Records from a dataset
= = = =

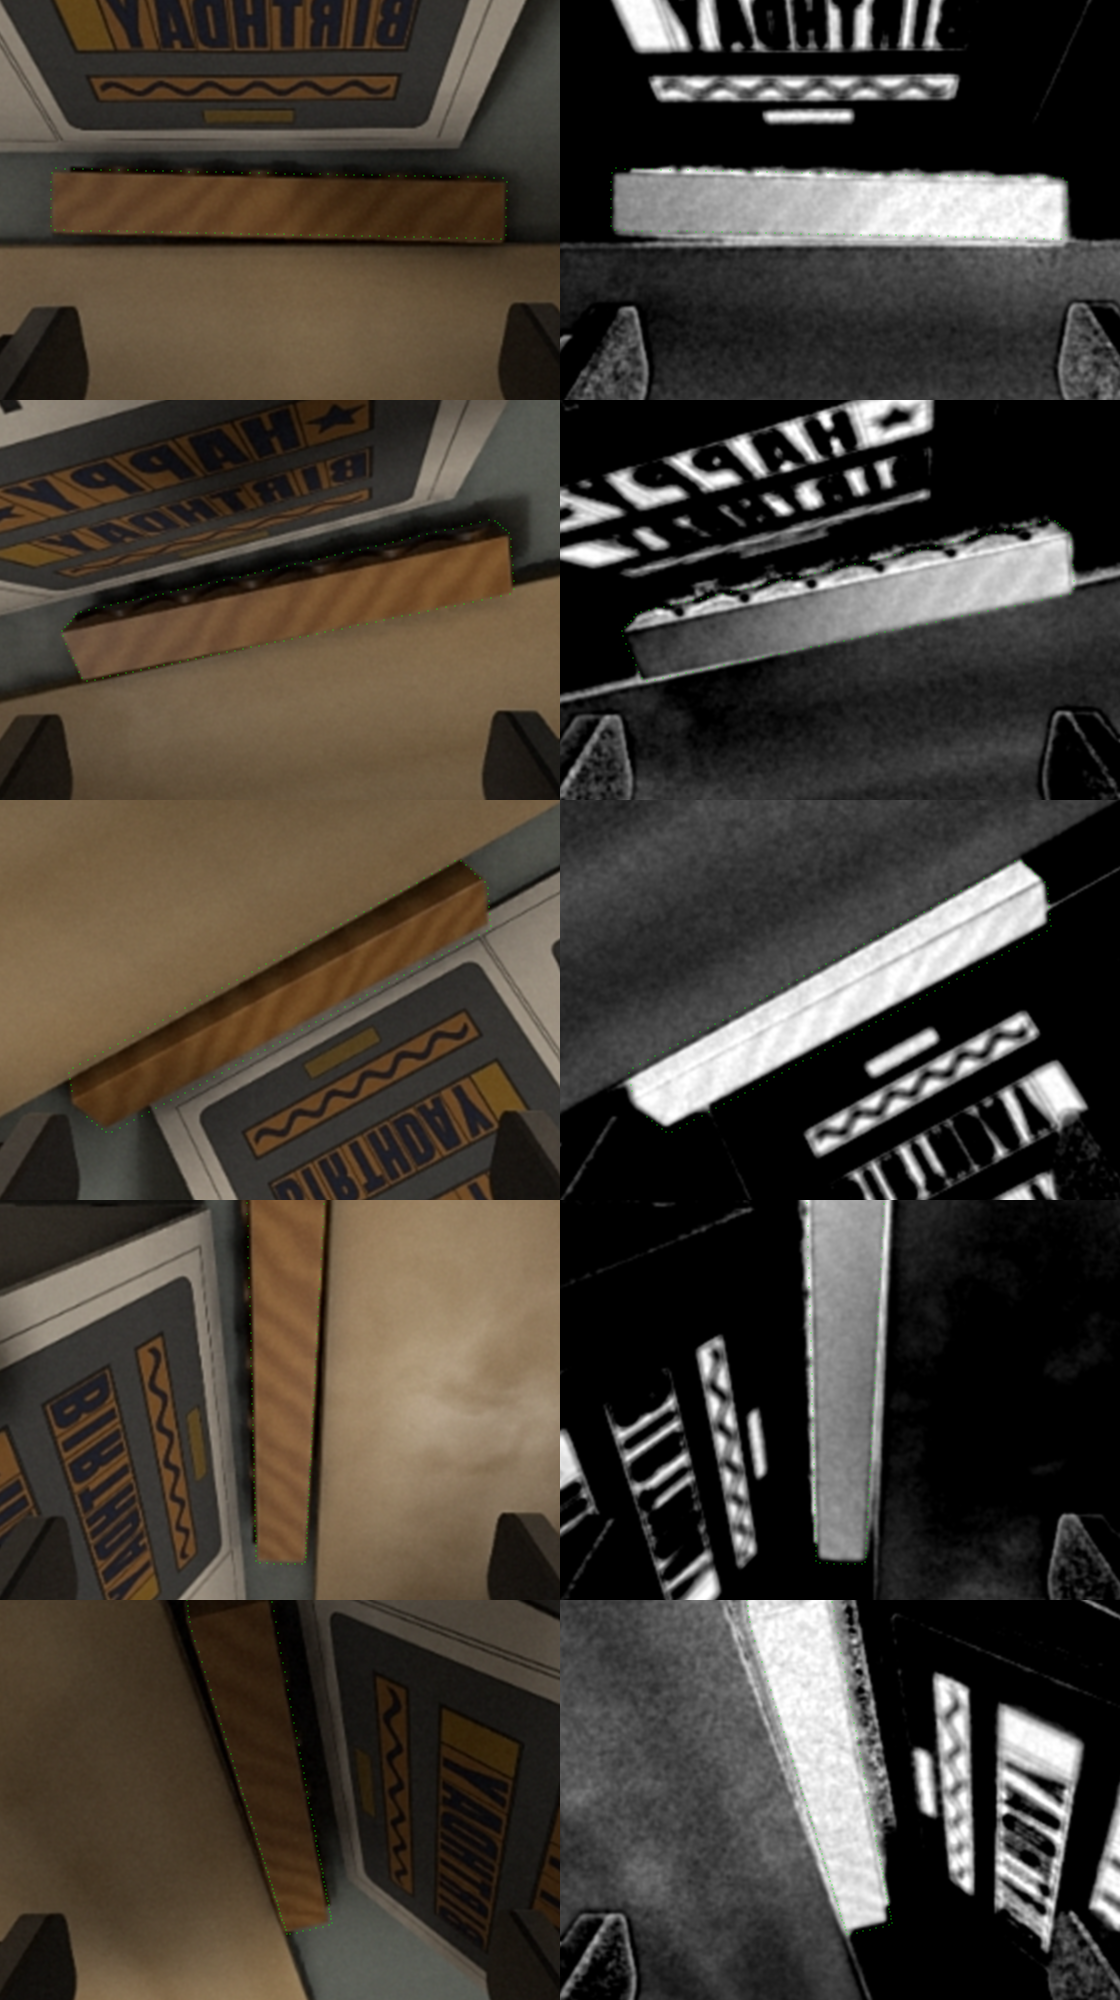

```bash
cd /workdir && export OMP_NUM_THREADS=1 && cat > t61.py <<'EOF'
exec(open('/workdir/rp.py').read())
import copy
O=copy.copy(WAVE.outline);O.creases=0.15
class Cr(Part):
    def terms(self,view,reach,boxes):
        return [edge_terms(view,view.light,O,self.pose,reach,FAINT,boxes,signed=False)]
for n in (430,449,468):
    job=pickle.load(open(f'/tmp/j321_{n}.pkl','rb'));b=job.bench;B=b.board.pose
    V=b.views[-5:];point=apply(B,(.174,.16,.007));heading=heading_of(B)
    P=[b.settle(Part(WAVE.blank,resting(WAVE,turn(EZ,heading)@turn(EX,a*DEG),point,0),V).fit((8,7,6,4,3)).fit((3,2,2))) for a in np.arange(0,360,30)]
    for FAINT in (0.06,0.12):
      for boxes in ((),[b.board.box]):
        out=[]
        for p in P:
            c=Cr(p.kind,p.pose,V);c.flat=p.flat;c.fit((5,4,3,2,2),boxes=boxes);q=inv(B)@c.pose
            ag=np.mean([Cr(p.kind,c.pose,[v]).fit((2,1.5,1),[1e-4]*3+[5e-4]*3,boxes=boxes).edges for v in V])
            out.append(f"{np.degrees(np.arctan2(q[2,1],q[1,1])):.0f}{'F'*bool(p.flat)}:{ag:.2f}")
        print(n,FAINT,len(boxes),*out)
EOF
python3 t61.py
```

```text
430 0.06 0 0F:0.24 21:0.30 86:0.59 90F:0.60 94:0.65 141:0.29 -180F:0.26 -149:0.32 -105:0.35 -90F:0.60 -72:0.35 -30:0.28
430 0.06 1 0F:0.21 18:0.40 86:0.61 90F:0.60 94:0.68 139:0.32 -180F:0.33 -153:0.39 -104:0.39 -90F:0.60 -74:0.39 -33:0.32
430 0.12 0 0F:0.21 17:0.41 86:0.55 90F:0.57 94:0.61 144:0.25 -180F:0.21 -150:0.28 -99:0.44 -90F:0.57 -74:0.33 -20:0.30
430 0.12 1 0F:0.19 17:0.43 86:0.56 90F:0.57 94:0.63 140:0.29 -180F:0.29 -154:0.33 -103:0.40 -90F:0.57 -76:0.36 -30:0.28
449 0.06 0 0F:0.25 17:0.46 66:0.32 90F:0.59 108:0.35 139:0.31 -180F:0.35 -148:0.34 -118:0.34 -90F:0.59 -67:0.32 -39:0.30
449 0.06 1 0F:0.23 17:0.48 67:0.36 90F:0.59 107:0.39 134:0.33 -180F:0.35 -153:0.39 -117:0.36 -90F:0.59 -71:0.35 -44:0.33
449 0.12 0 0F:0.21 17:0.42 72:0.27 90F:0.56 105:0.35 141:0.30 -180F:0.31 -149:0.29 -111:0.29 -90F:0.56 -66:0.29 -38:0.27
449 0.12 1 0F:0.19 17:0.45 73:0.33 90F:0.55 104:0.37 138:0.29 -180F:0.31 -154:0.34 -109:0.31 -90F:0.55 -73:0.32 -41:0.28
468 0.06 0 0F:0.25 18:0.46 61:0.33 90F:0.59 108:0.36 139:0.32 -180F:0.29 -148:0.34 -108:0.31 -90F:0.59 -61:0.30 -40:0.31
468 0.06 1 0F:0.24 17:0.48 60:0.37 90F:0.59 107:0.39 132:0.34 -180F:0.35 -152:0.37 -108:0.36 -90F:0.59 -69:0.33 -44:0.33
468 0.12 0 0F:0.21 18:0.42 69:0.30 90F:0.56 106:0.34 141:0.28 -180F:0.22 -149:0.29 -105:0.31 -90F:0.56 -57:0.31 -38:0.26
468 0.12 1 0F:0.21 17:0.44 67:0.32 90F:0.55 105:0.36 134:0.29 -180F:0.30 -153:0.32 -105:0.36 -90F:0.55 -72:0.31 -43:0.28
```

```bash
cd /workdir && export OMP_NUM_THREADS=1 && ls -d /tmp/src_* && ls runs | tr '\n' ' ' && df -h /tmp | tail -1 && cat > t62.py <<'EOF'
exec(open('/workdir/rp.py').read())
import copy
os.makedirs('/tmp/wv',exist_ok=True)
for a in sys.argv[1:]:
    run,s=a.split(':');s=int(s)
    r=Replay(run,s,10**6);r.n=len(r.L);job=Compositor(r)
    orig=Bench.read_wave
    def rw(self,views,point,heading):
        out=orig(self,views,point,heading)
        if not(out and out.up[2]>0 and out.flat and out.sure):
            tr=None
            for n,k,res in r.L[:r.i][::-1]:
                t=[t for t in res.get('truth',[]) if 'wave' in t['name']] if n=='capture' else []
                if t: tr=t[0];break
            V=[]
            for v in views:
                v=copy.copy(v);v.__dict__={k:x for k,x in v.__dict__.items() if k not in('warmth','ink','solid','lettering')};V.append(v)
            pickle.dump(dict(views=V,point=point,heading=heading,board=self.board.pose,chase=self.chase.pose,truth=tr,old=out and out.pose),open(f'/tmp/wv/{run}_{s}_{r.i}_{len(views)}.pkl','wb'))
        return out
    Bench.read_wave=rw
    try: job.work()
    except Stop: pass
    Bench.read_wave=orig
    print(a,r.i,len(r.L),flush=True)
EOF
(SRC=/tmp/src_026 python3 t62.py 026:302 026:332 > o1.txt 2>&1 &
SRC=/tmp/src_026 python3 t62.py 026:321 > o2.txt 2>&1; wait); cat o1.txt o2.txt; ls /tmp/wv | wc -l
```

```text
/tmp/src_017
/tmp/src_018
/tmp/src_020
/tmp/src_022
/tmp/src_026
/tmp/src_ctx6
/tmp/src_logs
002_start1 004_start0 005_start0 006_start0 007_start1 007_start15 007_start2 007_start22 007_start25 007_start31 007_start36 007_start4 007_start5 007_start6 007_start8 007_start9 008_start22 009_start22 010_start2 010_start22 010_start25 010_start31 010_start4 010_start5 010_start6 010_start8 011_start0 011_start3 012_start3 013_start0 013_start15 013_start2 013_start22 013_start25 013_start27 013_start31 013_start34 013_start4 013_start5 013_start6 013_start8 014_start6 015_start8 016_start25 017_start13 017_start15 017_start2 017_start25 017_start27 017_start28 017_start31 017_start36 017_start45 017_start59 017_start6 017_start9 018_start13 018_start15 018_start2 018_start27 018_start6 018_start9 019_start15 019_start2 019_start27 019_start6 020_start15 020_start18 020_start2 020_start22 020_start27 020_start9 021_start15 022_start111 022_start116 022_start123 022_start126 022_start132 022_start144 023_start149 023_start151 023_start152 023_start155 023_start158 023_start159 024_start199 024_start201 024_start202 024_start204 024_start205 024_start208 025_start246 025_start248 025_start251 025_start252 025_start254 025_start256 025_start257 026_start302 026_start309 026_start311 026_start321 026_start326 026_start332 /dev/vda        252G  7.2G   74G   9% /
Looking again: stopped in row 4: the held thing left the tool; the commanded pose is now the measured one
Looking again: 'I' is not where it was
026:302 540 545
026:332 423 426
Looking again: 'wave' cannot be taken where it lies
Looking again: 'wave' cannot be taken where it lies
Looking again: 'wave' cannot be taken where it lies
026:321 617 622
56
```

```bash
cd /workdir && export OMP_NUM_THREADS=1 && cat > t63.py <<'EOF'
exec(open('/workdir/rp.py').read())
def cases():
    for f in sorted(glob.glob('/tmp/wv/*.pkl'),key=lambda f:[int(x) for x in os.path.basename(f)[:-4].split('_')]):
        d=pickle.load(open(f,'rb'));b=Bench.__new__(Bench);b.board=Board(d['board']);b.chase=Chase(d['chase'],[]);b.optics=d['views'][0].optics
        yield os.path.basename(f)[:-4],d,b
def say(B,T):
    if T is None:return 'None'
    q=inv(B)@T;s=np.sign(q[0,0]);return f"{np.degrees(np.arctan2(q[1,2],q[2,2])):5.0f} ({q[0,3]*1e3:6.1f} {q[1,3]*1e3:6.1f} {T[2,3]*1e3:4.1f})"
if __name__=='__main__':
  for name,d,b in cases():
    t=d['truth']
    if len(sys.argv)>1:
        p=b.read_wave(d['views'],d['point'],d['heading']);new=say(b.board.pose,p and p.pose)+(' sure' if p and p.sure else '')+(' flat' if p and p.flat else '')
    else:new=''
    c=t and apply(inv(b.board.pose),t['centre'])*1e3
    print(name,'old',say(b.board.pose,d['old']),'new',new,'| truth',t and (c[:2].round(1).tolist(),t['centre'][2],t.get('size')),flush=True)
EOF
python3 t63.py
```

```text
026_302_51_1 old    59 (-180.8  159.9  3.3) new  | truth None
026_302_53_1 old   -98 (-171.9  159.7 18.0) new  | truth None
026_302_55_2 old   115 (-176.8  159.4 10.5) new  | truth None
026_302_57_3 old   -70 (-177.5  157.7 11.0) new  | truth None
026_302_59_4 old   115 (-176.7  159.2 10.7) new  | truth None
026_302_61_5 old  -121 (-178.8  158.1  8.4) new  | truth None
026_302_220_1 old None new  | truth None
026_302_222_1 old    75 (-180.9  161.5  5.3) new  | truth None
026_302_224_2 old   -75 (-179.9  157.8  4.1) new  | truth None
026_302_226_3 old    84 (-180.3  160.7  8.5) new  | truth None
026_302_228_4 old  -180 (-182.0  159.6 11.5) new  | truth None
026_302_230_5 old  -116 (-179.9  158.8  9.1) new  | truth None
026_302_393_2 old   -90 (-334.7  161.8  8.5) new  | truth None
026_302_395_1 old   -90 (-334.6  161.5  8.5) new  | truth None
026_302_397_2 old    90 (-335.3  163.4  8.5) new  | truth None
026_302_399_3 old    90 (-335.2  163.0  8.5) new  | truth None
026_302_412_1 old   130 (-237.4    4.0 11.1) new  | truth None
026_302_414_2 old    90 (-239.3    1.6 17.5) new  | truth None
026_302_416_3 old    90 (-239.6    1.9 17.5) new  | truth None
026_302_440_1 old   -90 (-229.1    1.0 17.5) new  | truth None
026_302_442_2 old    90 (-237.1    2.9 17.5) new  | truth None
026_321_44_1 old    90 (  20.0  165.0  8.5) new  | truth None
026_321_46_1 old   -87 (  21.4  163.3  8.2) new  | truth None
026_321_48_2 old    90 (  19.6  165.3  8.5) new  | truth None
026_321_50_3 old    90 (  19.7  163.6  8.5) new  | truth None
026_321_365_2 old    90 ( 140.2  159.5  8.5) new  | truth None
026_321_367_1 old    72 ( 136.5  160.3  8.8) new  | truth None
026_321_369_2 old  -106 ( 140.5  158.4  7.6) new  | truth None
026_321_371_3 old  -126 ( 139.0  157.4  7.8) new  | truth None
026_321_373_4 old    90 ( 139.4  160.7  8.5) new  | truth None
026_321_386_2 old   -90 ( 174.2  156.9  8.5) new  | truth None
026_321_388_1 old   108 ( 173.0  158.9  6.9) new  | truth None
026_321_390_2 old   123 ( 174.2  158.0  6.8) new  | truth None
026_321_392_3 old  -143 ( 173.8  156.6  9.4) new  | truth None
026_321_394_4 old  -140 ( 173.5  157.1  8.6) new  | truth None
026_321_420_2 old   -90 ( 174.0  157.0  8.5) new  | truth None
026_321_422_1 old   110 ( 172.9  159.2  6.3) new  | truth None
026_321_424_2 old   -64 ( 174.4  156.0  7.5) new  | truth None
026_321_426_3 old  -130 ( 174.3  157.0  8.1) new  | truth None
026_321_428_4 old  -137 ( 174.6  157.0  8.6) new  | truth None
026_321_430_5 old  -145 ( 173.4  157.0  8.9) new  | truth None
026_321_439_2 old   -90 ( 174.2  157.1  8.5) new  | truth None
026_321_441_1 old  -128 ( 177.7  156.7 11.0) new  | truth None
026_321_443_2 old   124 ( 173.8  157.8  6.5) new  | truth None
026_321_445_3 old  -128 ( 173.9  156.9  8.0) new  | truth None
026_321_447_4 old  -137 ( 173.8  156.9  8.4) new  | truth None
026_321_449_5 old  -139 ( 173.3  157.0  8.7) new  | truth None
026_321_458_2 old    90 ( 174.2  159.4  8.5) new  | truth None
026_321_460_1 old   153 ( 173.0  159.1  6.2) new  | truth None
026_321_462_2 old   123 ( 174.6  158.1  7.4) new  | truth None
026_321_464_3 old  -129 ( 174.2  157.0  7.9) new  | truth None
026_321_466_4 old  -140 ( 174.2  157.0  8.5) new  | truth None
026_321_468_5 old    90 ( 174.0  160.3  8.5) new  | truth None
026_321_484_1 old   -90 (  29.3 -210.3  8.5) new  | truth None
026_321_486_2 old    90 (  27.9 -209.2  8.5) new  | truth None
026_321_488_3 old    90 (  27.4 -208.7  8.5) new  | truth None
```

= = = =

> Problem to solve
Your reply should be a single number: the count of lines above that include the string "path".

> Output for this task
2